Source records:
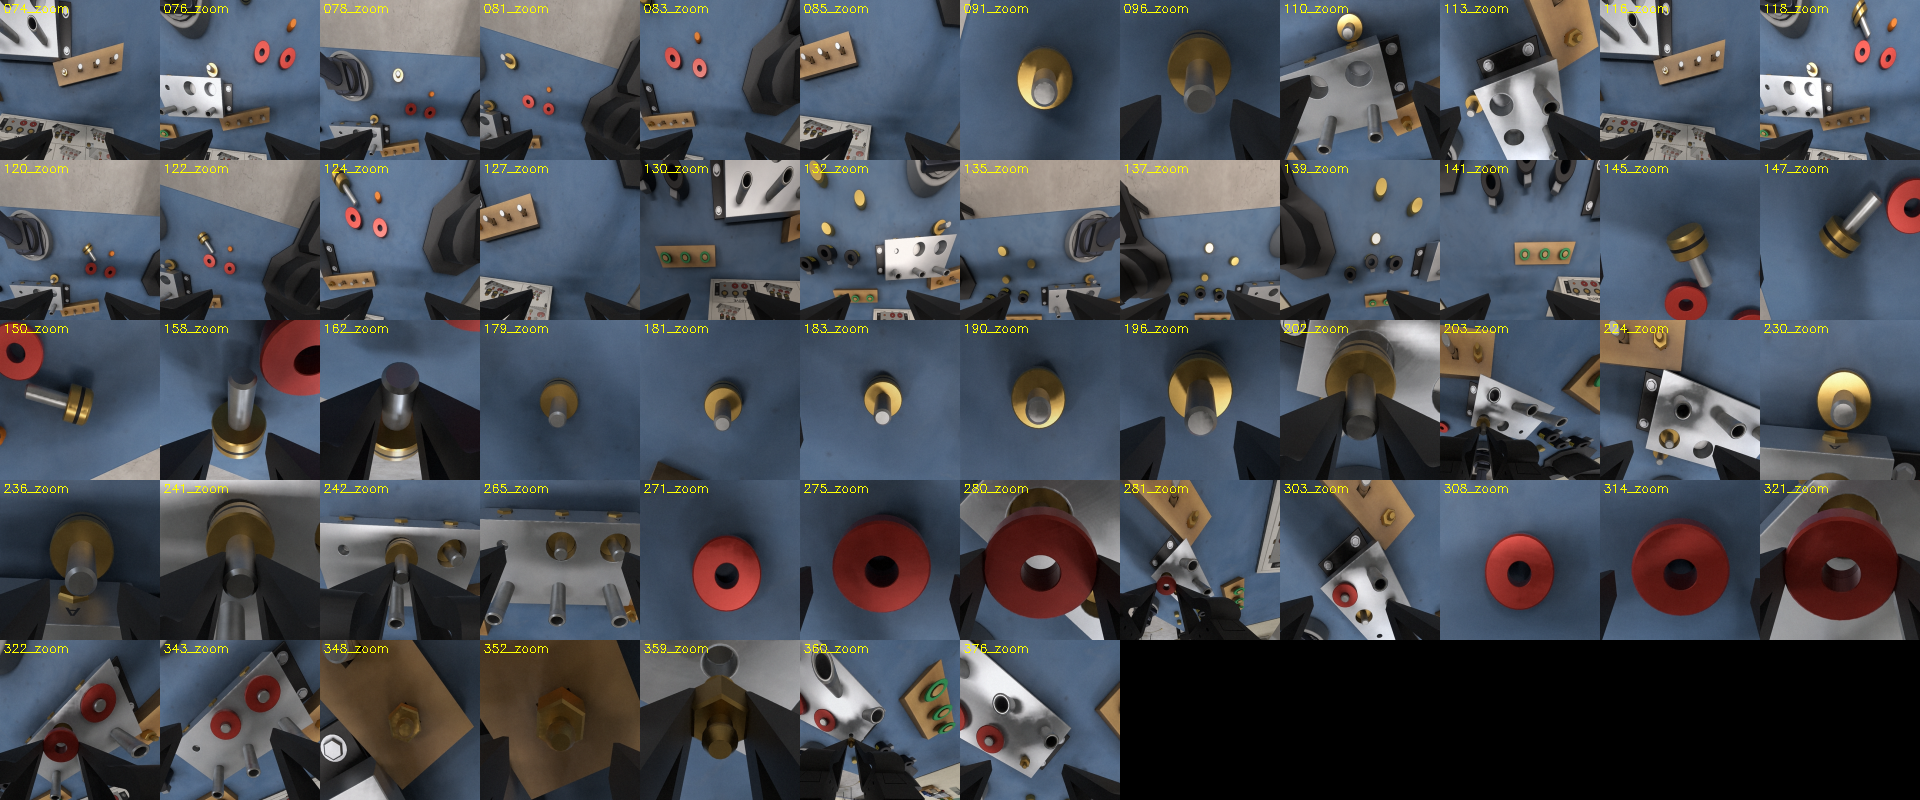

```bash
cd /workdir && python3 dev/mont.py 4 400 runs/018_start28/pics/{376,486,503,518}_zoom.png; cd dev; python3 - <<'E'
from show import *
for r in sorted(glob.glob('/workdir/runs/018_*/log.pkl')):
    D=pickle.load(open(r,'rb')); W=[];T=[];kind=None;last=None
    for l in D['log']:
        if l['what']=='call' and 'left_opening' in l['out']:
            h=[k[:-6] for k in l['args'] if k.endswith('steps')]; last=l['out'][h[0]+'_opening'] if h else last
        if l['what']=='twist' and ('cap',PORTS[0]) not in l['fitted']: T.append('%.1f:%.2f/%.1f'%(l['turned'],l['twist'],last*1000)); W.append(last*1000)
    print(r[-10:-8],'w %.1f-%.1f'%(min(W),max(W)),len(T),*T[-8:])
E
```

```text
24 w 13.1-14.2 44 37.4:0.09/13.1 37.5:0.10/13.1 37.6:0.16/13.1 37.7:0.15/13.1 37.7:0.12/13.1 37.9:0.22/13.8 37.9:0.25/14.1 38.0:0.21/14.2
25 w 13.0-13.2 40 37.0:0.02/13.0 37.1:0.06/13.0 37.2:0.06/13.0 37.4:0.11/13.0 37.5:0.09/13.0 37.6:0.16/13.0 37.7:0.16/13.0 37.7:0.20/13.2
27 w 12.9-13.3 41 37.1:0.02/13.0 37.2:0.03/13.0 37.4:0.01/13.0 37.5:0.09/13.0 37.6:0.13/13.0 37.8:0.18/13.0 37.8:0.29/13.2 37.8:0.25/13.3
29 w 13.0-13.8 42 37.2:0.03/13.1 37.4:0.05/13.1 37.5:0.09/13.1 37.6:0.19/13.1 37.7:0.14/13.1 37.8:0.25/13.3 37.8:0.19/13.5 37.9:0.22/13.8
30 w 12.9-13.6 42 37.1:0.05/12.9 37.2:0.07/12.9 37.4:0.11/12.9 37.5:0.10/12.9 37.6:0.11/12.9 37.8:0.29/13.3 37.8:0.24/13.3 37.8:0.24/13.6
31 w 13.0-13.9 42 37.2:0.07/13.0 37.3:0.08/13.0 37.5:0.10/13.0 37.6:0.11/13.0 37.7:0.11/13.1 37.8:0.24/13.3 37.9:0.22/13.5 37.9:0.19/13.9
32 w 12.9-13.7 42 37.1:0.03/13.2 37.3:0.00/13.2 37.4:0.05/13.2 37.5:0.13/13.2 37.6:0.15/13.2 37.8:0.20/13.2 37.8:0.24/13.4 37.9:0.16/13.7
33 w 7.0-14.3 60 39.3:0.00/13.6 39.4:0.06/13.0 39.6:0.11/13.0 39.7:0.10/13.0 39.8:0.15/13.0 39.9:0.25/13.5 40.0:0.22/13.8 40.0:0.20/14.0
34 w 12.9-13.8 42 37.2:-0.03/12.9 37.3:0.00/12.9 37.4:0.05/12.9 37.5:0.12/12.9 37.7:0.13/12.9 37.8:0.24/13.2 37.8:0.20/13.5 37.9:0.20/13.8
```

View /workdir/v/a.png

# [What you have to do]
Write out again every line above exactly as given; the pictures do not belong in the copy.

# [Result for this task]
```bash
cd /workdir && python3 dev/mont.py 4 400 runs/018_start28/pics/{376,486,503,518}_zoom.png; cd dev; python3 - <<'E'
from show import *
for r in sorted(glob.glob('/workdir/runs/018_*/log.pkl')):
    D=pickle.load(open(r,'rb')); W=[];T=[];kind=None;last=None
    for l in D['log']:
        if l['what']=='call' and 'left_opening' in l['out']:
            h=[k[:-6] for k in l['args'] if k.endswith('steps')]; last=l['out'][h[0]+'_opening'] if h else last
        if l['what']=='twist' and ('cap',PORTS[0]) not in l['fitted']: T.append('%.1f:%.2f/%.1f'%(l['turned'],l['twist'],last*1000)); W.append(last*1000)
    print(r[-10:-8],'w %.1f-%.1f'%(min(W),max(W)),len(T),*T[-8:])
E
```

```text
24 w 13.1-14.2 44 37.4:0.09/13.1 37.5:0.10/13.1 37.6:0.16/13.1 37.7:0.15/13.1 37.7:0.12/13.1 37.9:0.22/13.8 37.9:0.25/14.1 38.0:0.21/14.2
25 w 13.0-13.2 40 37.0:0.02/13.0 37.1:0.06/13.0 37.2:0.06/13.0 37.4:0.11/13.0 37.5:0.09/13.0 37.6:0.16/13.0 37.7:0.16/13.0 37.7:0.20/13.2
27 w 12.9-13.3 41 37.1:0.02/13.0 37.2:0.03/13.0 37.4:0.01/13.0 37.5:0.09/13.0 37.6:0.13/13.0 37.8:0.18/13.0 37.8:0.29/13.2 37.8:0.25/13.3
29 w 13.0-13.8 42 37.2:0.03/13.1 37.4:0.05/13.1 37.5:0.09/13.1 37.6:0.19/13.1 37.7:0.14/13.1 37.8:0.25/13.3 37.8:0.19/13.5 37.9:0.22/13.8
30 w 12.9-13.6 42 37.1:0.05/12.9 37.2:0.07/12.9 37.4:0.11/12.9 37.5:0.10/12.9 37.6:0.11/12.9 37.8:0.29/13.3 37.8:0.24/13.3 37.8:0.24/13.6
31 w 13.0-13.9 42 37.2:0.07/13.0 37.3:0.08/13.0 37.5:0.10/13.0 37.6:0.11/13.0 37.7:0.11/13.1 37.8:0.24/13.3 37.9:0.22/13.5 37.9:0.19/13.9
32 w 12.9-13.7 42 37.1:0.03/13.2 37.3:0.00/13.2 37.4:0.05/13.2 37.5:0.13/13.2 37.6:0.15/13.2 37.8:0.20/13.2 37.8:0.24/13.4 37.9:0.16/13.7
33 w 7.0-14.3 60 39.3:0.00/13.6 39.4:0.06/13.0 39.6:0.11/13.0 39.7:0.10/13.0 39.8:0.15/13.0 39.9:0.25/13.5 40.0:0.22/13.8 40.0:0.20/14.0
34 w 12.9-13.8 42 37.2:-0.03/12.9 37.3:0.00/12.9 37.4:0.05/12.9 37.5:0.12/12.9 37.7:0.13/12.9 37.8:0.24/13.2 37.8:0.20/13.5 37.9:0.20/13.8
```

View /workdir/v/a.png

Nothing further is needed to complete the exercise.